KEY POINTS:
What is KiwiSaver?
KiwiSaver is a voluntary superannuation savings scheme which will now require compulsory employer contributions from next April.
You can join KiwiSaver by voluntarily saving either 4 per cent or 8 per cent of your income from tomorrow.
On top of your own savings, your employer must pay a further 1 per cent above your wages into your KiwiSaver account from next April, 2 per cent from April 2009, 3 per cent from April 2010 and 4 per cent from April 2011. The Government will also pay in $1000 when you open a KiwiSaver account. In general you have to keep your savings in KiwiSaver for five years or until you turn 65, whichever is later. This means that if you start saving at 64, you won't get access until you're 69.

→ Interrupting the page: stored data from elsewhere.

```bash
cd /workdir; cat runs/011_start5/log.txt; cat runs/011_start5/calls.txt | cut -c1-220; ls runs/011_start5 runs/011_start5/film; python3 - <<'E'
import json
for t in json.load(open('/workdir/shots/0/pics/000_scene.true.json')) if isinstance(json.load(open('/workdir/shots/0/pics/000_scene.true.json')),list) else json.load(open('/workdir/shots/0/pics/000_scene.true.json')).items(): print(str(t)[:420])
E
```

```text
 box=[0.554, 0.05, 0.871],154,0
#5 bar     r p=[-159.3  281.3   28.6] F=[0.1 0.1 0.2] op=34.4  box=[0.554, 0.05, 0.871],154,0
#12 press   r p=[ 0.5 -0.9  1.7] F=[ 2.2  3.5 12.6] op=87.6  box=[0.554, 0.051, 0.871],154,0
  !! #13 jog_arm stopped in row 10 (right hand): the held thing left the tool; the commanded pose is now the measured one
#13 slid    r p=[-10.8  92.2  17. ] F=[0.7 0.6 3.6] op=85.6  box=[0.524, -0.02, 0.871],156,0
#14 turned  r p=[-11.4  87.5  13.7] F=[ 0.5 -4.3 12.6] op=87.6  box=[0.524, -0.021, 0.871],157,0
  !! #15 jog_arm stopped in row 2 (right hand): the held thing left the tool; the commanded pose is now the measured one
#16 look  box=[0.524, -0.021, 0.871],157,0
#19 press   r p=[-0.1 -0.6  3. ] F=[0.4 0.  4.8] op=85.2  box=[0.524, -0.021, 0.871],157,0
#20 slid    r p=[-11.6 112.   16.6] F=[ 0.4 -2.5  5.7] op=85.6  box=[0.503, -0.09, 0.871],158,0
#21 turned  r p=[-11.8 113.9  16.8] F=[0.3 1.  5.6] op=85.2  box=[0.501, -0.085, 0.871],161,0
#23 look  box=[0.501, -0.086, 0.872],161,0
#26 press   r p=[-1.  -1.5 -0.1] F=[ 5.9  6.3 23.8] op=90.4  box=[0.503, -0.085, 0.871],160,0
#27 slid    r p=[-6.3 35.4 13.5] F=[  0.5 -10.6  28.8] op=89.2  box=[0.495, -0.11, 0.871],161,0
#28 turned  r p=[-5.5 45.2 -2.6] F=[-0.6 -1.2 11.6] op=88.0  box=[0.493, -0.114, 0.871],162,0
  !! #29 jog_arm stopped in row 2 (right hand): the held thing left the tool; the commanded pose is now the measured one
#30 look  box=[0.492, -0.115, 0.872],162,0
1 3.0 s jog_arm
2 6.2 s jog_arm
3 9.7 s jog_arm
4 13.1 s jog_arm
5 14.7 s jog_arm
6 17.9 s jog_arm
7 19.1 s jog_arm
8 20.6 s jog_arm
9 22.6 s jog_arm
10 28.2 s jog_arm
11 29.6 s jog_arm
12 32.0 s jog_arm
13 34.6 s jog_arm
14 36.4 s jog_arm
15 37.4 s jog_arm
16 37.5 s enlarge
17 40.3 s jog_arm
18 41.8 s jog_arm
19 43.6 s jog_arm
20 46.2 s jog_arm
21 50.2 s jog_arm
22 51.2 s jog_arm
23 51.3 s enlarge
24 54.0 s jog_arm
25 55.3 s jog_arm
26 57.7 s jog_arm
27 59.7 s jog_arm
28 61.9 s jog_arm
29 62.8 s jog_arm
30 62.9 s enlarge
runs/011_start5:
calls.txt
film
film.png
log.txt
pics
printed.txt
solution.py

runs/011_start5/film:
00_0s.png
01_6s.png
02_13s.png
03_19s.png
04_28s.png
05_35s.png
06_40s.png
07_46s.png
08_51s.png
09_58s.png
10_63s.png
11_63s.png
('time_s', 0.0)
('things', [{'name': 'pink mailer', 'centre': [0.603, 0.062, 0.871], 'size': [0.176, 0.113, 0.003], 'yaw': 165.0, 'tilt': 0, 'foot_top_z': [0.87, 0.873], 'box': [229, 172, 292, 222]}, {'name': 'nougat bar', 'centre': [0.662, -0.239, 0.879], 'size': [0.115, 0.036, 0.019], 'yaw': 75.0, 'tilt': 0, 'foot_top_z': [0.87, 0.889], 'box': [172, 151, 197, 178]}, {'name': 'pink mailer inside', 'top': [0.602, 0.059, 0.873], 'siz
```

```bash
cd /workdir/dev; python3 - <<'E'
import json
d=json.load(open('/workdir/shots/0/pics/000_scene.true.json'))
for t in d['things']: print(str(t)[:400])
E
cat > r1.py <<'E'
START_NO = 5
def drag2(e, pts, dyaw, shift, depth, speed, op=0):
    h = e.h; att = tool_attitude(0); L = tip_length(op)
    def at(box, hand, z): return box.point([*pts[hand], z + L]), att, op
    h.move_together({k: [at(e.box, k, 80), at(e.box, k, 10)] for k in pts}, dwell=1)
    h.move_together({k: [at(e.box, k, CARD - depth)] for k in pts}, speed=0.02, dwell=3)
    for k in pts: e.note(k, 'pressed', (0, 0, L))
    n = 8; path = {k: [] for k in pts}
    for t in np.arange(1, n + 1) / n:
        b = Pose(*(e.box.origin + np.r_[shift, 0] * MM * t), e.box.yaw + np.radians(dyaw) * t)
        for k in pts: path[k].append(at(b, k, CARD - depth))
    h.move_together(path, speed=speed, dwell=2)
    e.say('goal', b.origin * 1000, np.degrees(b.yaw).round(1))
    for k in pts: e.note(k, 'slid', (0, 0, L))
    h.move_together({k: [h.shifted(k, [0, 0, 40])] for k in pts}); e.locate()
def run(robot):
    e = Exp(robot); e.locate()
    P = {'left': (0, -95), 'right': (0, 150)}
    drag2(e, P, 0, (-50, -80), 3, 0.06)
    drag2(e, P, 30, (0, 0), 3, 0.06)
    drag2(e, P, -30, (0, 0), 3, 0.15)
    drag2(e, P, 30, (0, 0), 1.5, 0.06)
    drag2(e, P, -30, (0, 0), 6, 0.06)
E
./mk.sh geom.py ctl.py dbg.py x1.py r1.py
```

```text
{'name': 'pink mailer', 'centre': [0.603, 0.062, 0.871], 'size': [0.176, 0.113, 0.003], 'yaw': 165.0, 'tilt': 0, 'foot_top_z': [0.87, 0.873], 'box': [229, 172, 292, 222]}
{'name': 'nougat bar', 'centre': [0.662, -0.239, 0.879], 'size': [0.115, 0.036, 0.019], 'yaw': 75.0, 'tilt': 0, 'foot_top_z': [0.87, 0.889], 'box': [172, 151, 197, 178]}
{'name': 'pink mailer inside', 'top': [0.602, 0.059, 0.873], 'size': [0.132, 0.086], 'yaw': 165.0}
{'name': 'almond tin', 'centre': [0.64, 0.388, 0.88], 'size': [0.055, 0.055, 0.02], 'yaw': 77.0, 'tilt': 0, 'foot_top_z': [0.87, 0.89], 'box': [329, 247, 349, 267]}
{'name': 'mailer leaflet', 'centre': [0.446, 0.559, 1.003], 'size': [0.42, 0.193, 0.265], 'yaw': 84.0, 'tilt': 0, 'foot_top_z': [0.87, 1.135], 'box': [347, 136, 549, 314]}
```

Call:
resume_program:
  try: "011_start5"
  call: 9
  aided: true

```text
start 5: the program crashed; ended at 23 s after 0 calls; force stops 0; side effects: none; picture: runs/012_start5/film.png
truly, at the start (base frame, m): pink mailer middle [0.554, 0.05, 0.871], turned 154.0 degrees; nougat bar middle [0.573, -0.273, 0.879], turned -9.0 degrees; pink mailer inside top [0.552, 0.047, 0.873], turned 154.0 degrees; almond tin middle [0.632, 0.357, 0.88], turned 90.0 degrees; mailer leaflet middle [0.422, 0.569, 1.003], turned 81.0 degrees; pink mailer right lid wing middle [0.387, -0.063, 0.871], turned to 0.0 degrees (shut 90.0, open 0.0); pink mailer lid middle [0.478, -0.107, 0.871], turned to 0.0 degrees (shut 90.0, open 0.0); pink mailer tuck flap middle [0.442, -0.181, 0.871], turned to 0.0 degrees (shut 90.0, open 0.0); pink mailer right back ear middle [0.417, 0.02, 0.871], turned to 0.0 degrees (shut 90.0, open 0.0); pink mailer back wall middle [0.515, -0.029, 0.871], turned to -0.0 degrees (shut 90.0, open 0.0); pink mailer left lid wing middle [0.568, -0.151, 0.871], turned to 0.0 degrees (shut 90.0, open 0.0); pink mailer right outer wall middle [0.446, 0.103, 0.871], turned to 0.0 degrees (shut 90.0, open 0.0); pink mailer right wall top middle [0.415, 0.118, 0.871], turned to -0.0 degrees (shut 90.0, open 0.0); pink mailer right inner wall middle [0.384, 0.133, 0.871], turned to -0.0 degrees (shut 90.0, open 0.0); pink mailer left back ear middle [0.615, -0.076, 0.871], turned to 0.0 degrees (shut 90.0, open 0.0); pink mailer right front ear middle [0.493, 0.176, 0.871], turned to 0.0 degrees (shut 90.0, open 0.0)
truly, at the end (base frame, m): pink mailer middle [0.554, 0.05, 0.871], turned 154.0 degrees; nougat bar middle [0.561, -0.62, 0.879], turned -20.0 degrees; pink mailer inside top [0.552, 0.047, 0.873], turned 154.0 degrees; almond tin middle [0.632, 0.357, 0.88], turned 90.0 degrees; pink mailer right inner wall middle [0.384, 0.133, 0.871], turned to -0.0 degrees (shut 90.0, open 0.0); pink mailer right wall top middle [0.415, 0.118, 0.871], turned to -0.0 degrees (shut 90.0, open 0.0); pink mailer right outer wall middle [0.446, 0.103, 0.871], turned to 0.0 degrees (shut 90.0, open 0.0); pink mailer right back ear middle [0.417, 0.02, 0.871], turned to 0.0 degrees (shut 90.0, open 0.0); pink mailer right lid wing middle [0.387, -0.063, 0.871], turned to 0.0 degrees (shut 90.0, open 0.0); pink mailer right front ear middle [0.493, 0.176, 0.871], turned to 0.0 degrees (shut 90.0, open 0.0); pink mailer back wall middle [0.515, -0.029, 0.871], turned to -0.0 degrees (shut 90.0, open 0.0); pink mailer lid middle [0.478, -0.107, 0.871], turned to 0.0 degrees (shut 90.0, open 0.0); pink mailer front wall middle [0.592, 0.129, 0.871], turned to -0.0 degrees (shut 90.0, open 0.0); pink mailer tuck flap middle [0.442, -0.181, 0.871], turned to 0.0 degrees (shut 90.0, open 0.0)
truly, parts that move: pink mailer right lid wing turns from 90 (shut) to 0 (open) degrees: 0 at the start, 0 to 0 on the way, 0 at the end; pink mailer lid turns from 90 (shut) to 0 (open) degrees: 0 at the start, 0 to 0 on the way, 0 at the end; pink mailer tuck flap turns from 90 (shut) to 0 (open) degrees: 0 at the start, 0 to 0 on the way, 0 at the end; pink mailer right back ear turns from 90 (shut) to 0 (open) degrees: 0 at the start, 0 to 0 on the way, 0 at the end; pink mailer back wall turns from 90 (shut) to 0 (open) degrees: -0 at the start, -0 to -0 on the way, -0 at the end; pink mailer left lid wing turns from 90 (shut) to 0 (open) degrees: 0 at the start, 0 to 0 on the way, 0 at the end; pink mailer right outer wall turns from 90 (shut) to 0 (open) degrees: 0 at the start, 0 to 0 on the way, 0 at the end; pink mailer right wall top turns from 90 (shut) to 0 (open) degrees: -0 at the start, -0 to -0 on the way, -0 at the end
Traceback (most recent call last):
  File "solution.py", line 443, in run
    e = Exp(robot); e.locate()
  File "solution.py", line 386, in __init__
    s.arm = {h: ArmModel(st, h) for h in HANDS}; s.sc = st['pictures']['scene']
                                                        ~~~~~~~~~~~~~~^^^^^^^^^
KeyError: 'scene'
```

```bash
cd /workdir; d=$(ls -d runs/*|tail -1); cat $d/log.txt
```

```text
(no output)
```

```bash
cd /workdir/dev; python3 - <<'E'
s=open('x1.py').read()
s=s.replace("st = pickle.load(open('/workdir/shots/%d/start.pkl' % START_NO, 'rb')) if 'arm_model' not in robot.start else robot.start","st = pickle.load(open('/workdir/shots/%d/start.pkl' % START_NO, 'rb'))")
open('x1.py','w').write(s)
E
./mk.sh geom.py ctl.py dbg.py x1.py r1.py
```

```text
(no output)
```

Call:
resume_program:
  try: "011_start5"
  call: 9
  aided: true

But if you are buying your first home you can take out all your savings (except the Government's $1000 "kick-start") after three years or more to put into a deposit for a home.
If you and your partner earn below $100,000 and if you're buying a first home costing below $400,000 in Auckland and certain other high-priced cities, or $300,000 elsewhere, the Government will give you another $1000 for every year you've been contributing to KiwiSaver up to $5000. If you and your partner have been contributing to KiwiSaver for five years, that's $10,000 between you.
How do I join?
Employees aged 18 to 64: Ask your employer for an Inland Revenue KiwiSaver information pack (KS3).
Self-employed, employers, everyone outside the paid workforce or under 18: Contact any KiwiSaver provider directly or seek advice from your bank or other financial adviser.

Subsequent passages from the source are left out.